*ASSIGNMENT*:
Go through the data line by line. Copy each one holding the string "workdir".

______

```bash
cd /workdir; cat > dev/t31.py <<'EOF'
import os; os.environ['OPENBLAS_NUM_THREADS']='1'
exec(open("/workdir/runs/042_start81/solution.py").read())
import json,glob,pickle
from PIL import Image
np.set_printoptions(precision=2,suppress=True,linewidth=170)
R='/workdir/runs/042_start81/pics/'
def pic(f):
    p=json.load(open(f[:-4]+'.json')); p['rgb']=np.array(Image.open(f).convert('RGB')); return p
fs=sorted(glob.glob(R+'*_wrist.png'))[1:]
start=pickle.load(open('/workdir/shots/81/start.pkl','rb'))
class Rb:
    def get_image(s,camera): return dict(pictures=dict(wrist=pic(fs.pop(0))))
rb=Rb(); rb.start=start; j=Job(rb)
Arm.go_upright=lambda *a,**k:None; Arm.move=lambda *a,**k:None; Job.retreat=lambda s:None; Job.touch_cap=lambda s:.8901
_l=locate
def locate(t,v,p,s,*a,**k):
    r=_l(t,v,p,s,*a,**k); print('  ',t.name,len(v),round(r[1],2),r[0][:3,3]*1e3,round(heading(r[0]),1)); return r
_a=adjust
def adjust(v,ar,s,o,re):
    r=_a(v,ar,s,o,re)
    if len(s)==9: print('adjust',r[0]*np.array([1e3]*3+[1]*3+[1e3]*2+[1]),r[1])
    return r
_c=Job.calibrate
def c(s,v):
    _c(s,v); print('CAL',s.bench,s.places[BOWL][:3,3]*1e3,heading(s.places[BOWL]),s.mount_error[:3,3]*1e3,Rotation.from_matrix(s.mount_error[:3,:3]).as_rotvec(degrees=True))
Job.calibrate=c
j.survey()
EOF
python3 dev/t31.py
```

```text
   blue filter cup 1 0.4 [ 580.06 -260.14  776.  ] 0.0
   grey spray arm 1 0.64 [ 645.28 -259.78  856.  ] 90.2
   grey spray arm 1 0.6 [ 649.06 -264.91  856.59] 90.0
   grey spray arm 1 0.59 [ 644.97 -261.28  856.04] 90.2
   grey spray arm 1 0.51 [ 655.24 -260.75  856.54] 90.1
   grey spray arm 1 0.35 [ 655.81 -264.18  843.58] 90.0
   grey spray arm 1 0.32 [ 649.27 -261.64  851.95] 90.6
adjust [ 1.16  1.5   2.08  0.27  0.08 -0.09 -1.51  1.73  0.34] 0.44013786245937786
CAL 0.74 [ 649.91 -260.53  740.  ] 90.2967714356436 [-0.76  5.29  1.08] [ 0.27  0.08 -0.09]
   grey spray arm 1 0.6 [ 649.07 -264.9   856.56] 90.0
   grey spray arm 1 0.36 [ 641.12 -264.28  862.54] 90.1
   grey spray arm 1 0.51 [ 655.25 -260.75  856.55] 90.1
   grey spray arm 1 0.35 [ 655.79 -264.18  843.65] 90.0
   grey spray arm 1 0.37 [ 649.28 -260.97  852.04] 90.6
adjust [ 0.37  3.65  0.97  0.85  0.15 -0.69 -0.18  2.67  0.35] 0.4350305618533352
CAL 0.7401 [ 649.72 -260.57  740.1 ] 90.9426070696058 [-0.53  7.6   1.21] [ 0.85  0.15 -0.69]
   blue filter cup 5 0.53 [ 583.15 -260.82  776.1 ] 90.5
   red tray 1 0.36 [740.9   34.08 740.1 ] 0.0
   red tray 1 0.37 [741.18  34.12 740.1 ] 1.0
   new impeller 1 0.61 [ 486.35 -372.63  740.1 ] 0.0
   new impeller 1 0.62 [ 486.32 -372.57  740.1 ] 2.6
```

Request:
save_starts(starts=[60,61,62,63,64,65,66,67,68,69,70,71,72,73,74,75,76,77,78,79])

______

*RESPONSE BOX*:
cd /workdir; cat > dev/t31.py <<'EOF'
exec(open("/workdir/runs/042_start81/solution.py").read())
R='/workdir/runs/042_start81/pics/'
start=pickle.load(open('/workdir/shots/81/start.pkl','rb'))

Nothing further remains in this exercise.